In the environment of machine production, the production process of a piece of equipment is decomposed into fragments, and a worker is responsible for a certain detail, but cannot know the overall situation.As Morris puts it, "The present state of these arts is so mechanized that they do not exhaust the human mind." The relationship between people and labor and equipment is alienated. In the era of Dickens and Thackeray, factory production more and more replaced handmade, and the furniture handed down from generation to generation was gradually antiqued, separated from the chain of daily use, and mass production and one-off substitutes occupied the people's daily life. In this regard, Morris lamented: "The art has lost the best craftsman." The relationship between people and the surrounding things is becoming more and more alienated, the world is becoming more and more strange, and the depreciation of craftsmanship has also led to the disappearance of art. Whether it is Dickens' novels or Thackeray's poems, they all reflect this changed production mode of objects and the relationship between objects and people. There are fewer and fewer old objects that are familiar and can be handed down from generation to generation. The world is filled with brand-new objects, and therefore more and more discarded objects are accumulated. Facing a chair produced in a factory, people have no more stories to tell.
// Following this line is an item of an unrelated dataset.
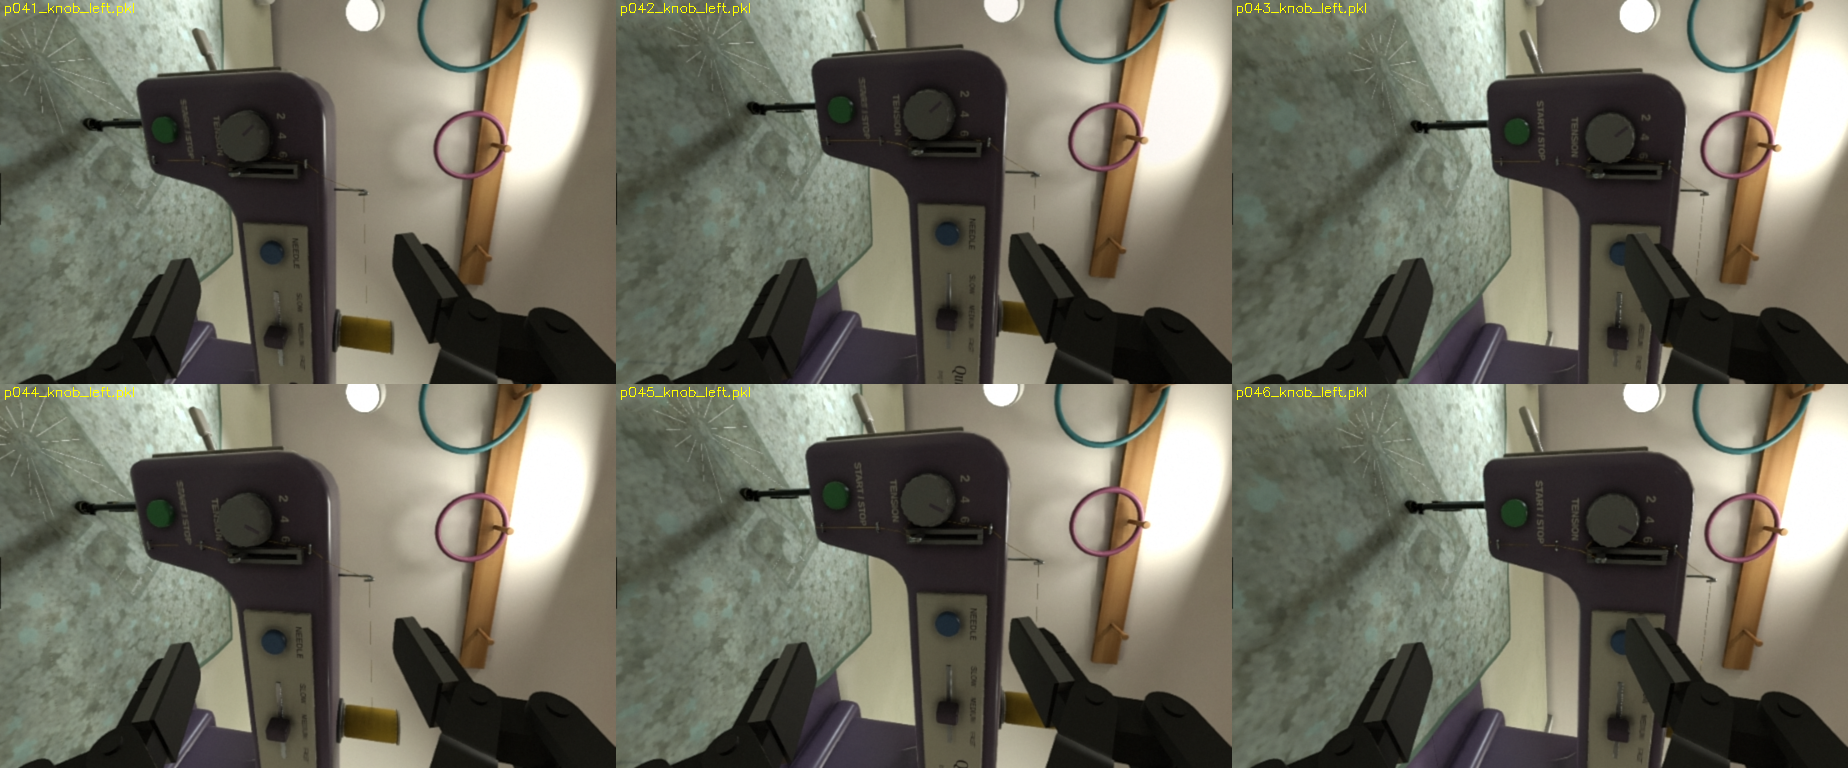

At the end of that era, the poet and novelist Hardy wrote the poem "Old Furniture", which described people's nostalgia, nostalgia and sense of time when surrounded by household utensils handed down from generation to generation. On these "shiny and familiar artifacts" he could vaguely see the "knobs and grooves of the touch" of "hands of generations". They carry the memory of a family. However, Hardy said with emotion: "Today's world does not need / Such a man who observes objects-has no goal! / He should not stay here, / He should leave sadly." This is a sentimental elegy. Artifacts have become relics of time, in the looming halo, full of warmth and embarrassment. With the arrival of the short lifespan of utensils and the popularity of blindly pursuing new values, people's emotions are gradually becoming unfixed and unattached. The poet laughed at himself that he was out of place and rebelled against the spirit of the times. It's a tribute to nostalgia and an insinuation of an era where the new is despised.